Le Fanfaronic Caddie du Blixlab:
Les contes de la Silicon Valley
Olivier Morvan, de retour de la Silicon Valley, proposait une exposition labyrinthe, La Maison tentaculaire, inspirée de la maison Winchester construite à la fin du 19ème siècle par Sarah Winchester, héritière de la Winchester Repeating Arms Company, afin d’héberger les âmes errantes des morts par balle de la conquête de l’Ouest. Cette bâtisse labyrinthique construite sans architecte ni plan durant quatre décennies est aujourd’hui un passage touristique obligé de la Silicon Valley. L’occasion pour l’artiste de développer, entre documentaire et fiction, un projet protéiforme qui traverse le siècle et nous parle (entre autres) de fantômes, de labyrinthes, de colonisation, d’entertainment et de notre rapport aux nouvelles technologies. Un projet qui sera exposé à l’Eternal Gallery de Tours à partir du 9 juin.
La maison Winchester au milieu de la Silicon Valley:
Perspective résolument verte
La conférence de l’après-midi n’hésitait pas à s’étaler sur 4 heures avec un programme dense, introduit par Julien Bellanger de Ping comme résolument « phyto-perspectiviste ». Après avoir présenté la plateforme de coopération Artlabo et le programme 1.camp, un focus particulier a été fait sur les résidences d’artistes que l’auteur de ces lignes a organisées en avril à la Station biologique de Roscoff, un laboratoire universitaire de recherche en biologie marine.
Résidence à la Station biologique de Roscoff (bande-annonce) :
Robertina Šebjanič, bioartiste et artiste sonore de Slovénie, tout juste récompensée d’une mention honoraire Ars Electronica dans la catégorie « arts interactifs » pour son projet Aurelia 1+Hz : proto viva sonification, présentait ses travaux en résidence à Roscoff. Elle développait notamment les possibilités de construire des « jardins chimiques » évoquant les origines de la vie et comment son projet avait pu intéresser le département astrobiologie de la Nasa.

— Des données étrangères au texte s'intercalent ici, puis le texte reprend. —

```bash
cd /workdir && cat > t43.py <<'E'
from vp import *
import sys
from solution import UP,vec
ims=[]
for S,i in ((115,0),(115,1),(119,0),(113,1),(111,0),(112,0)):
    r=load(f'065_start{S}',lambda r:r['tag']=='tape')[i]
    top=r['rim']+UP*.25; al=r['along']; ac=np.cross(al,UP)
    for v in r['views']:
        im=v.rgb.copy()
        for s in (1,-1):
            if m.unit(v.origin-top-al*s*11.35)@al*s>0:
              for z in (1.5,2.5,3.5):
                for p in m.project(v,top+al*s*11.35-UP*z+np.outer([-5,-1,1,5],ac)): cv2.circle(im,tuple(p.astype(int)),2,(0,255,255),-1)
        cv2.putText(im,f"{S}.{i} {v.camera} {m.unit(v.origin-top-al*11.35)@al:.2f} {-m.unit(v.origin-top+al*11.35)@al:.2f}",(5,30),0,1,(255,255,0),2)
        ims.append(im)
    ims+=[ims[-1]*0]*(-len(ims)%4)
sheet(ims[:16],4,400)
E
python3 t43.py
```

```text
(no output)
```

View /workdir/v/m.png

On a écouté avec plaisir Isabelle Carlier sur son expérience écosexuelle au Earth Lab de Santa Cruz (dont elle nous avait parlé dans Makery) et Chloé Lequette sur ses expériences en design et biomimétisme et sa participation à POC21 (dont nous vous avions largement parlé) avec le projet Nautile de ses amis Guillian Graves et Michka Mélo.

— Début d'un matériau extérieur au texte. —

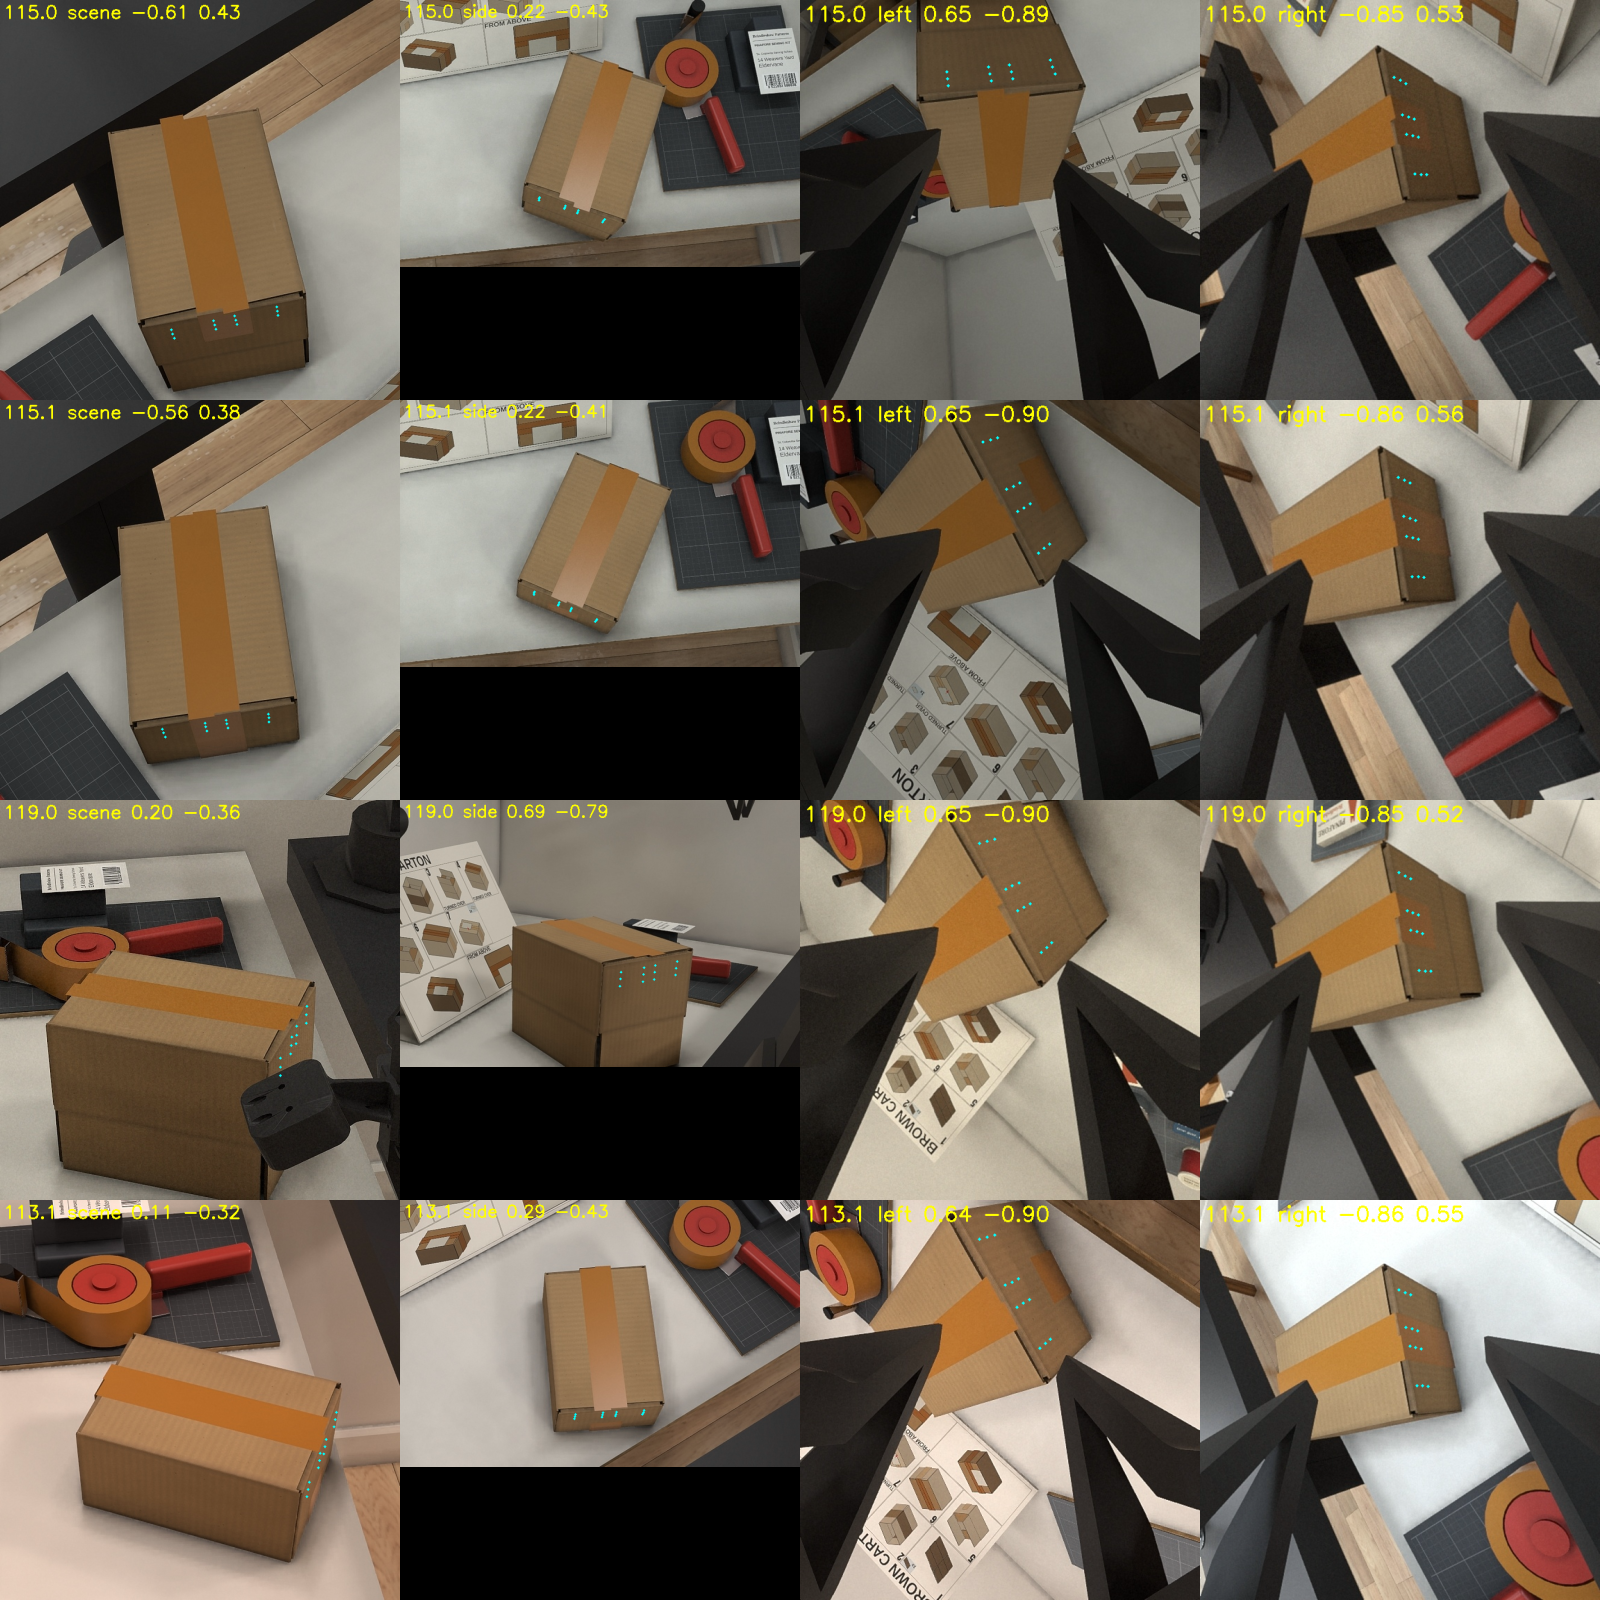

Robertina Šebjanič et Jérémie Bordelot ont également présenté les résultats d’une semaine d’atelier de fabrication de sphères d’écosystèmes clos à l’Atelier du coin. Ces sphères hermétiques sont censées maintenir à l’infini des écosystèmes. Les deux biohackers souhaitent en construire une série et les monitorer par capteurs électroniques pour suivre leur évolution à distance.
En soirée, la Fête01 prenait un clair tournant expérimental et festif, avec le live subaquatique de Šebjanič, la poésie sonore informatique et engagée de B2lNgr et Olivier Baudu, les drones hypnotiques de Simon Deterne et les sets bruts de dance-floor de Extra-Tourist ou DJ Souplesse.
Un rendez-vous toujours aussi convivial et chafouin organisé par ces historiques du hacking et du making bien ancrés dans leur capitale du Val-de-Loire.